Electron micrographs showing the structure of soybean nodule cells infected by the regR mutant 2426 (A) and the wild-type 110spc4 (B). Black and white arrowheads in panel A mark starch granules and empty membrane vesicles, respectively. Bar = 5 μm.

FIG. 9

Transcriptional mapping of the regR promoter region. Total RNA was purified from B. japonicum wild type grown aerobically in PSY medium and used for primer extension. Hybridization to RNA with the ³²P-labeled oligonucleotide PEregR2 and reverse transcription of the regR mRNA were performed as described in Materials and Methods.
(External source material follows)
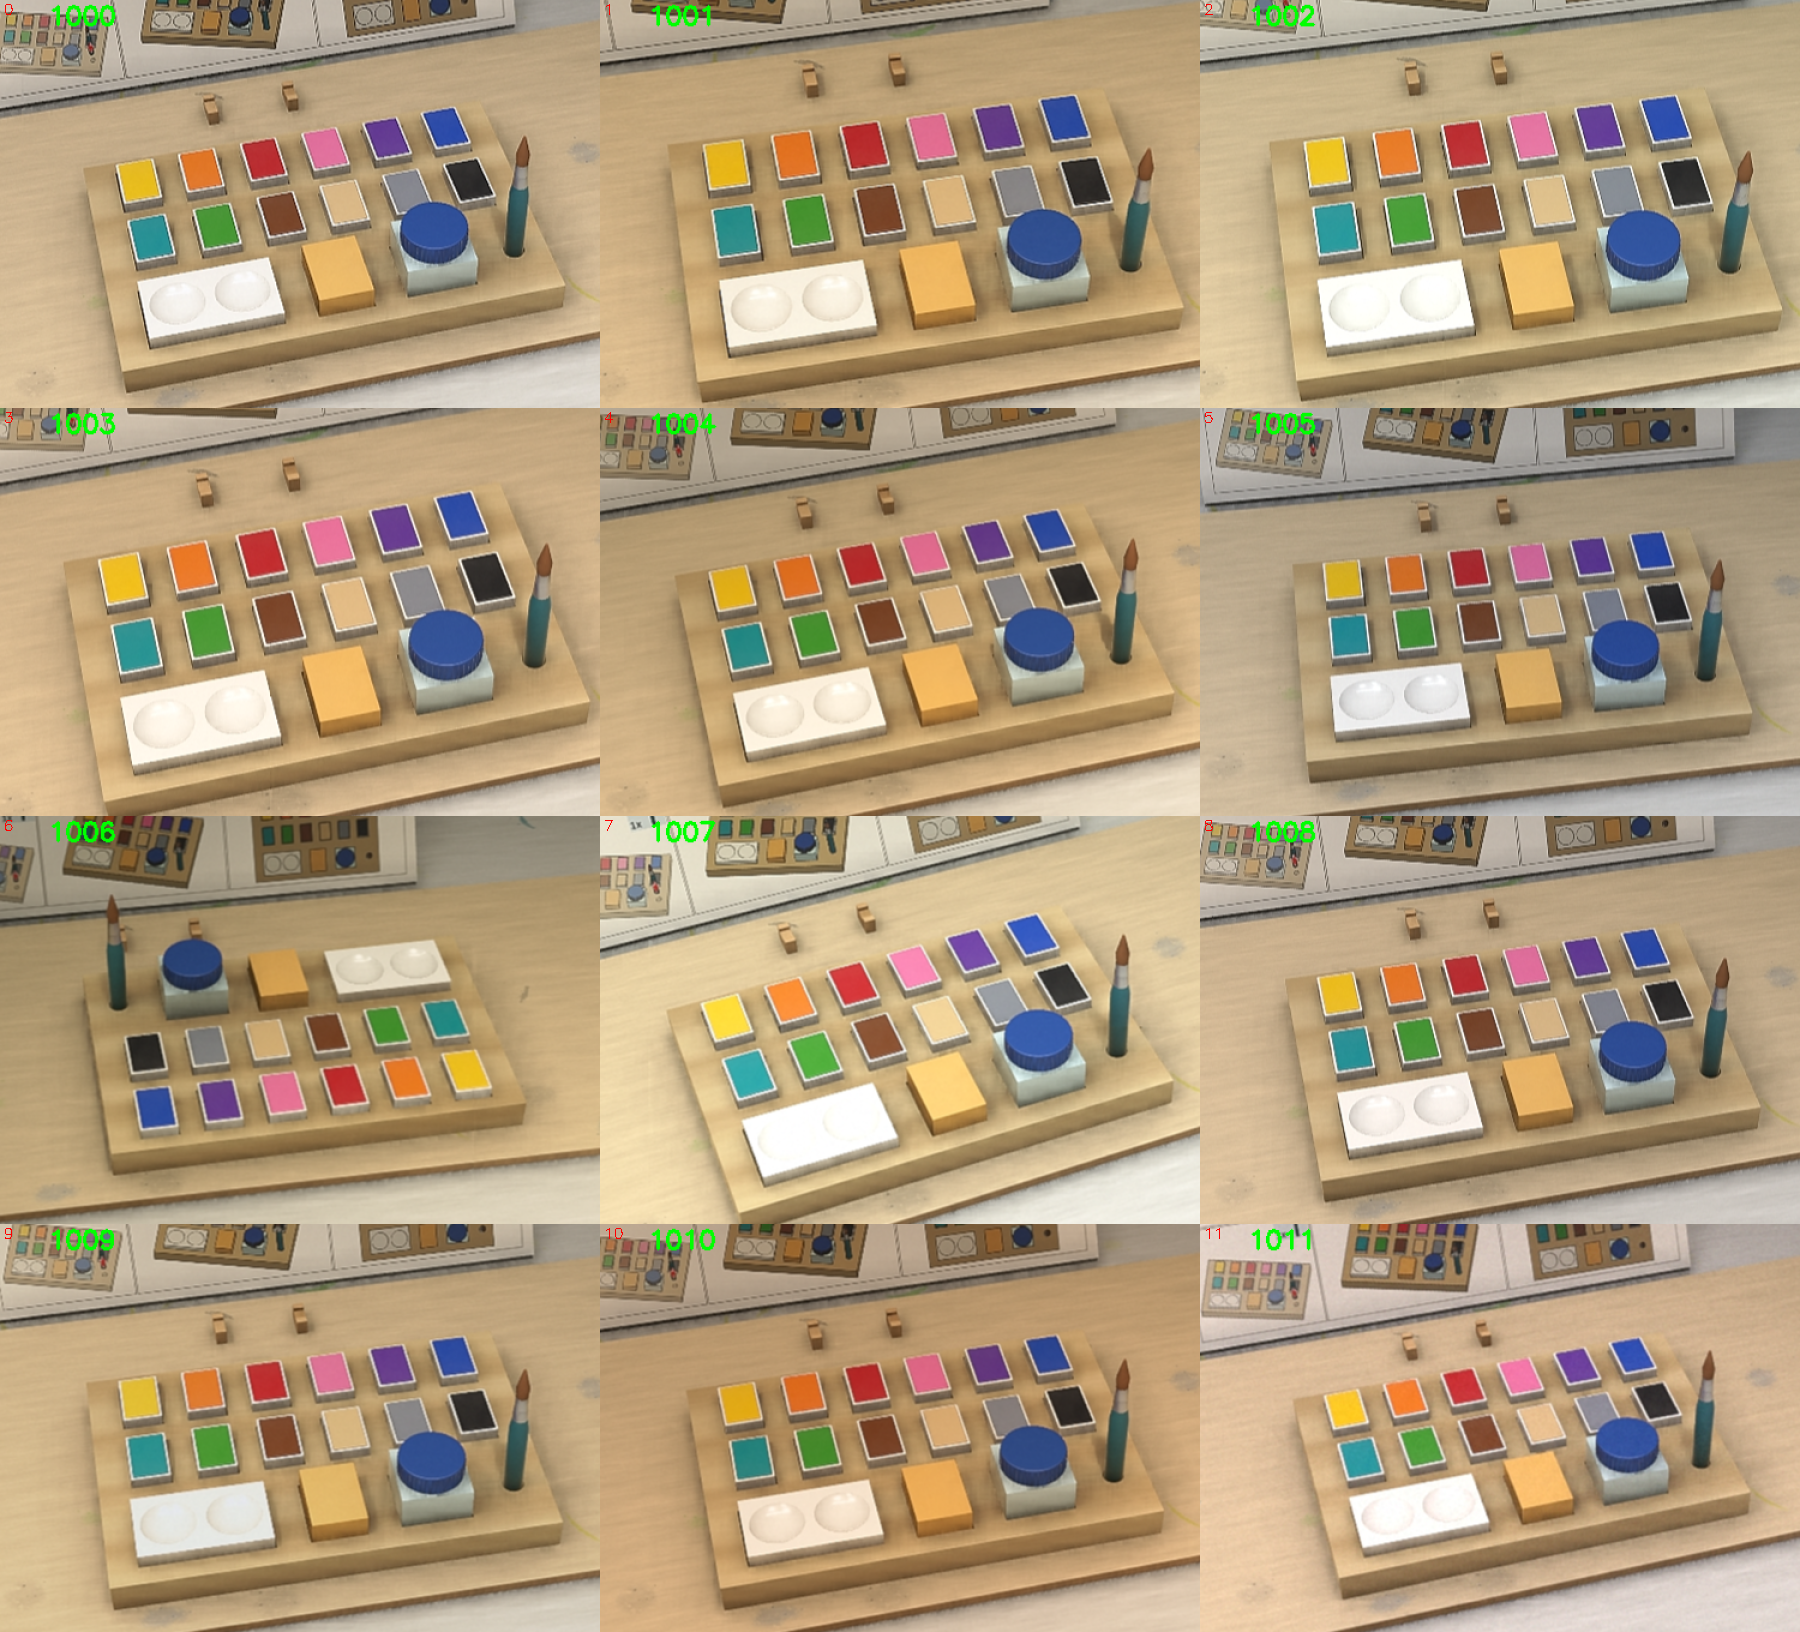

The products were separated on a 6% polyacrylamide gel next to a sequence ladder of plasmid pRJ2403 made with oligonucleotide PEregR2. The sequence of the indicated region (positions 1448 to 1520 of the database-submitted nucleotide sequence) is denoted in the box. It contains the transcription start point (+1), the putative −10 and −35 regions, and the probable translation start site (TTG).